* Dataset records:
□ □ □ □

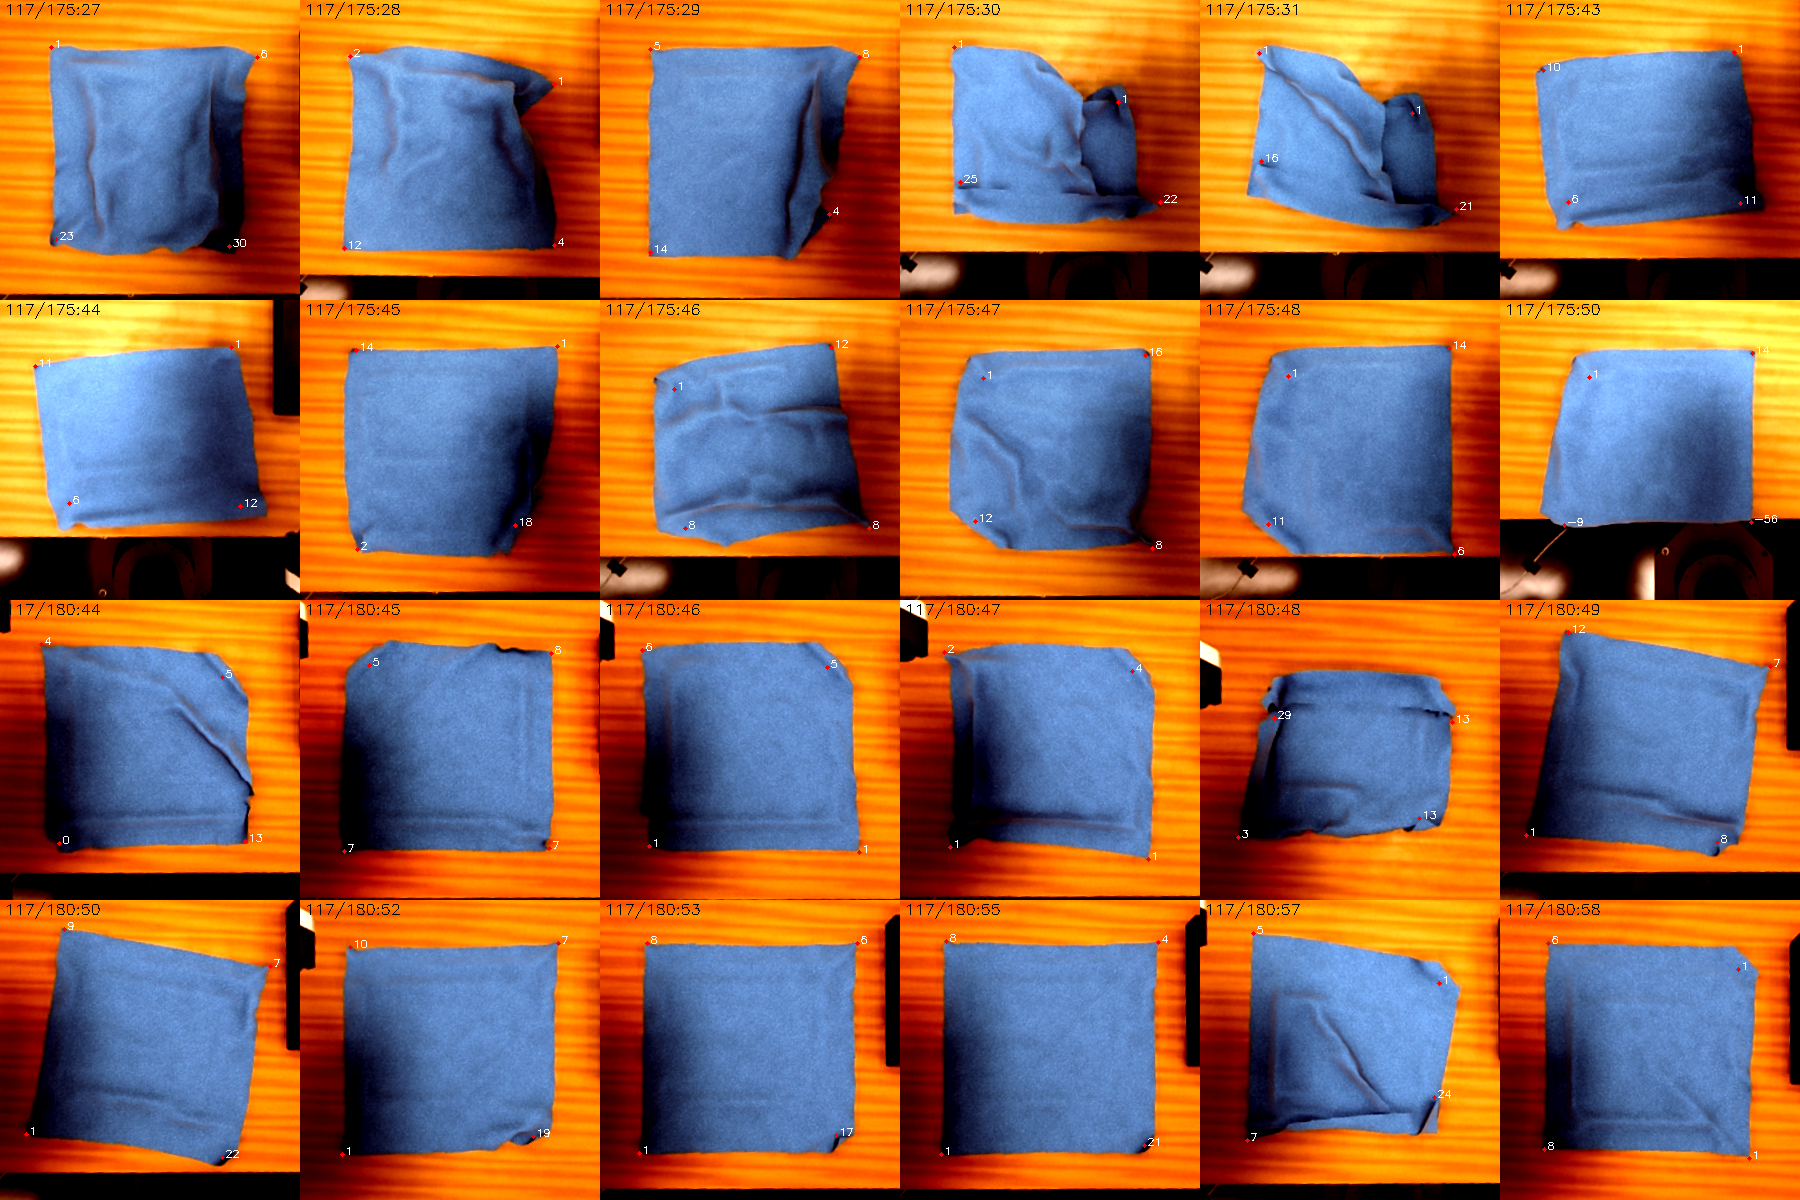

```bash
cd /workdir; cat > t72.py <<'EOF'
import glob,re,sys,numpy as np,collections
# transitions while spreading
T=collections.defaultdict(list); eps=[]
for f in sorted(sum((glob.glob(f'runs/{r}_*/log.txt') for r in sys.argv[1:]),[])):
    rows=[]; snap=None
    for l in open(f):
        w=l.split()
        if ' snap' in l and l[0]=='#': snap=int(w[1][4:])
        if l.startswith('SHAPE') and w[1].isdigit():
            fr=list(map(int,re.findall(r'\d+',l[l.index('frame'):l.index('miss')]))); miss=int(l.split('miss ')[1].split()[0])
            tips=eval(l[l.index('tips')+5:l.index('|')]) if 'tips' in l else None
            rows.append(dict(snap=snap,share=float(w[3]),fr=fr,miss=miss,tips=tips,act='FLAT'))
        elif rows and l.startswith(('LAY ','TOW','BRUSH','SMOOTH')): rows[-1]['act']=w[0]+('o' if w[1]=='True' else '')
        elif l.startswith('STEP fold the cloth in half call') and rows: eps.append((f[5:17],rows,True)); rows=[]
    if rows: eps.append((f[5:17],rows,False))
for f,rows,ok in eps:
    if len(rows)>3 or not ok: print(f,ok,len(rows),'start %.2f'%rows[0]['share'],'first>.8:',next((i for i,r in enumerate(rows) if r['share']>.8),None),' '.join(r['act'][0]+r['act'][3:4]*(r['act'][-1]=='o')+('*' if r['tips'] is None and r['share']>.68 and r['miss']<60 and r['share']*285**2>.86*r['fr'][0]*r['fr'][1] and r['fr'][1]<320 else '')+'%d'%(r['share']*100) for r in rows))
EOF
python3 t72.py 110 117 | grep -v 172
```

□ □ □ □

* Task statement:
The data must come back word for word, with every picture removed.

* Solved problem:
```bash
cd /workdir; cat > t72.py <<'EOF'
import glob,re,sys,numpy as np,collections
# transitions while spreading
T=collections.defaultdict(list); eps=[]
for f in sorted(sum((glob.glob(f'runs/{r}_*/log.txt') for r in sys.argv[1:]),[])):
    rows=[]; snap=None
    for l in open(f):
        w=l.split()
        if ' snap' in l and l[0]=='#': snap=int(w[1][4:])
        if l.startswith('SHAPE') and w[1].isdigit():
            fr=list(map(int,re.findall(r'\d+',l[l.index('frame'):l.index('miss')]))); miss=int(l.split('miss ')[1].split()[0])
            tips=eval(l[l.index('tips')+5:l.index('|')]) if 'tips' in l else None
            rows.append(dict(snap=snap,share=float(w[3]),fr=fr,miss=miss,tips=tips,act='FLAT'))
        elif rows and l.startswith(('LAY ','TOW','BRUSH','SMOOTH')): rows[-1]['act']=w[0]+('o' if w[1]=='True' else '')
        elif l.startswith('STEP fold the cloth in half call') and rows: eps.append((f[5:17],rows,True)); rows=[]
    if rows: eps.append((f[5:17],rows,False))
for f,rows,ok in eps:
    if len(rows)>3 or not ok: print(f,ok,len(rows),'start %.2f'%rows[0]['share'],'first>.8:',next((i for i,r in enumerate(rows) if r['share']>.8),None),' '.join(r['act'][0]+r['act'][3:4]*(r['act'][-1]=='o')+('*' if r['tips'] is None and r['share']>.68 and r['miss']<60 and r['share']*285**2>.86*r['fr'][0]*r['fr'][1] and r['fr'][1]<320 else '')+'%d'%(r['share']*100) for r in rows))
EOF
python3 t72.py 110 117 | grep -v 172
```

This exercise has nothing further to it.